The North American Aerospace Defense Command (NORAD) experienced a premiere of a special kind on July 24: for the first time, fighter jets from the USA and Canada had to take off over the Bering Sea as two Chinese H-6K bombers approached the coast of Alaska. These were accompanied by two Russian Tupolev Tu-95MSs.[i] Just a few days earlier, Russia and China had held a joint naval and air force exercise called "Joint Sea-2024" near the southern Chinese province of Guangdong. But while these joint military exercises attracted media attention, Beijing and Moscow are creating facts in the background that could have far-reaching consequences for the security architecture in the Sea of Japan and around the Korean peninsula: Russia's ruler Vladimir Putin and China's President Xi Jinping recently published a joint declaration on deepening their strategic partnership.[ii] The background to the paper was the establishment of diplomatic relations between the two countries, or the Soviet Union and the People's Republic of China, 75 years ago. It contains the following resolution: "Russia and China wish to conduct a constructive dialog with the Democratic People's Republic of Korea on the navigation of Chinese ships across the lower reaches of the Tumen River." What seems inconspicuous could, from Seoul and Tokyo's perspective, change the strategic balance of power vis-à-vis China to their own disadvantage and have a decisive impact on the sensitive security architecture in the region.

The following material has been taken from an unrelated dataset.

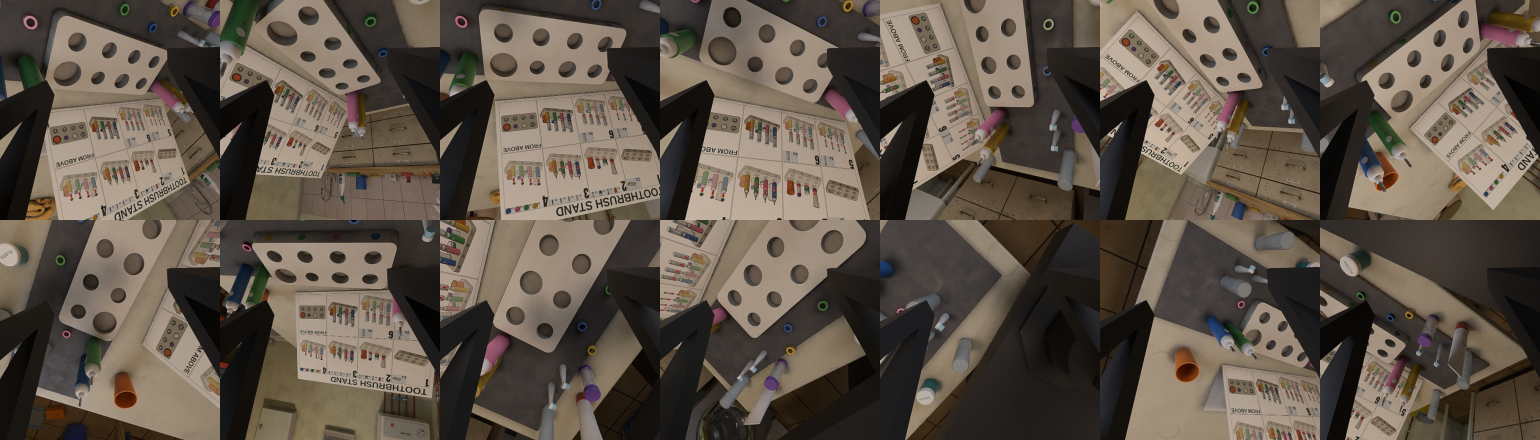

The 521-kilometre-long Tumen River forms the border between China and North Korea and becomes the border river between North Korea and Russia downstream before flowing into the Sea of Japan. At present, Chinese ships can only navigate the river freely as far as the village of Fangchuan at the eastern end of the inland province of Jilin. Permission from both Russia and North Korea is required for the remaining 15 kilometers to the Sea of Japan. A Soviet-era "Friendship Bridge" less than ten meters high also blocks the passage of larger ships. Historically, China held the area until the Russian Empire gained control in the 1860s. China has repeatedly called on Russia and North Korea to permanently allow Chinese ships to navigate the river to the Sea of Japan and has proposed the creation of a special economic zone along its banks. China's goal is clear: Beijing is keen to gain access to the Sea of Japan via the Tumen River.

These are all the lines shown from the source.